Dactylethrella tetrametra

Scientific classification
- Domain: Eukaryota
- Kingdom: Animalia
- Phylum: Arthropoda
- Class: Insecta
- Order: Lepidoptera
- Family: Gelechiidae
- Genus: Dactylethrella
- Species: D. tetrametra
- Binomial name: Dactylethrella tetrametra (Meyrick, 1913)
- Synonyms: Nothris tetrametra Meyrick, 1913;

= Dactylethrella tetrametra =

- Authority: (Meyrick, 1913)
- Synonyms: Nothris tetrametra Meyrick, 1913

Species of moth

Dactylethrella tetrametra is a moth in the family Gelechiidae. It was described by Edward Meyrick in 1913. It is found in Mpumalanga, South Africa and Réunion.

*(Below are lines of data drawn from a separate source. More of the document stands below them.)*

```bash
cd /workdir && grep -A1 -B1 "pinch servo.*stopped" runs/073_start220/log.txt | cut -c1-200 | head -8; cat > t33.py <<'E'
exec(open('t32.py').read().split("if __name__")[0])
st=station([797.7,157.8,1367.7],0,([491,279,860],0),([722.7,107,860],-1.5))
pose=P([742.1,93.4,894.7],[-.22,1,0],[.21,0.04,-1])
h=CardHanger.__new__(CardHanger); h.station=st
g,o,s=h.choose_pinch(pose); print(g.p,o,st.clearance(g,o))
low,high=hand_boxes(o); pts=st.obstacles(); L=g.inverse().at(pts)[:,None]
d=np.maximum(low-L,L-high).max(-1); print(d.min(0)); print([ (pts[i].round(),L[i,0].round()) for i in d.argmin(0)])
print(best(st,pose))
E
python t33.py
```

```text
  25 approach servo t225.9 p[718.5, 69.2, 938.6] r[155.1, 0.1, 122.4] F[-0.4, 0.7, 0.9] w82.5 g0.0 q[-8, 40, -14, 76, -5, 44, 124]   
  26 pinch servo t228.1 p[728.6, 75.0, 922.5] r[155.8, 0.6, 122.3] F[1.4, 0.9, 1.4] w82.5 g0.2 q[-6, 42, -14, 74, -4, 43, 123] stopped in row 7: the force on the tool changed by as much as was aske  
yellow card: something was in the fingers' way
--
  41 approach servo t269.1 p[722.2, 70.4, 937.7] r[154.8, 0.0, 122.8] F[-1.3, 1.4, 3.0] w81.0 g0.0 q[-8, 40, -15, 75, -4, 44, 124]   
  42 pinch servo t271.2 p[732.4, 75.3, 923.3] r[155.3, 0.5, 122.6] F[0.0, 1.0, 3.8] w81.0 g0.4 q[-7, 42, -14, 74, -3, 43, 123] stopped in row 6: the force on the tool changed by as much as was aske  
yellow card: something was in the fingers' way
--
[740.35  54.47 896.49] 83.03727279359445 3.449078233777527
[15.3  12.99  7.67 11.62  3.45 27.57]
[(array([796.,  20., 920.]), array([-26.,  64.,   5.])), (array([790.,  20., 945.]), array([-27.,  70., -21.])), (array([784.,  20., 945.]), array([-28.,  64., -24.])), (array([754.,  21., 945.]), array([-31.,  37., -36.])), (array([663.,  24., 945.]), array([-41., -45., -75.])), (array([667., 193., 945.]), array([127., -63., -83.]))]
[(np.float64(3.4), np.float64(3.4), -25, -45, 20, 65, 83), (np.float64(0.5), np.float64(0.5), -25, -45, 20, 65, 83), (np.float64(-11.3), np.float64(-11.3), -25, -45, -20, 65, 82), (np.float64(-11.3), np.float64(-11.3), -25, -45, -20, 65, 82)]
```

The wingspan is 9–11 mm. The forewings are pale yellow ochreous, irregularly suffused or marbled with whitish, sprinkled or finely irrorated (sprinkled) with fuscous and with four short oblique black marks on the costa from one-fifth to two-thirds. There is a black dot towards the costa near the base and a blackish dot beneath the fold at one-fifth. The stigmata is small and black, with the plical rather obliquely before the first discal. There is a small black dot above the dorsum before the tornus and there are several minute scattered black dots in the apical area. The hindwings are grey.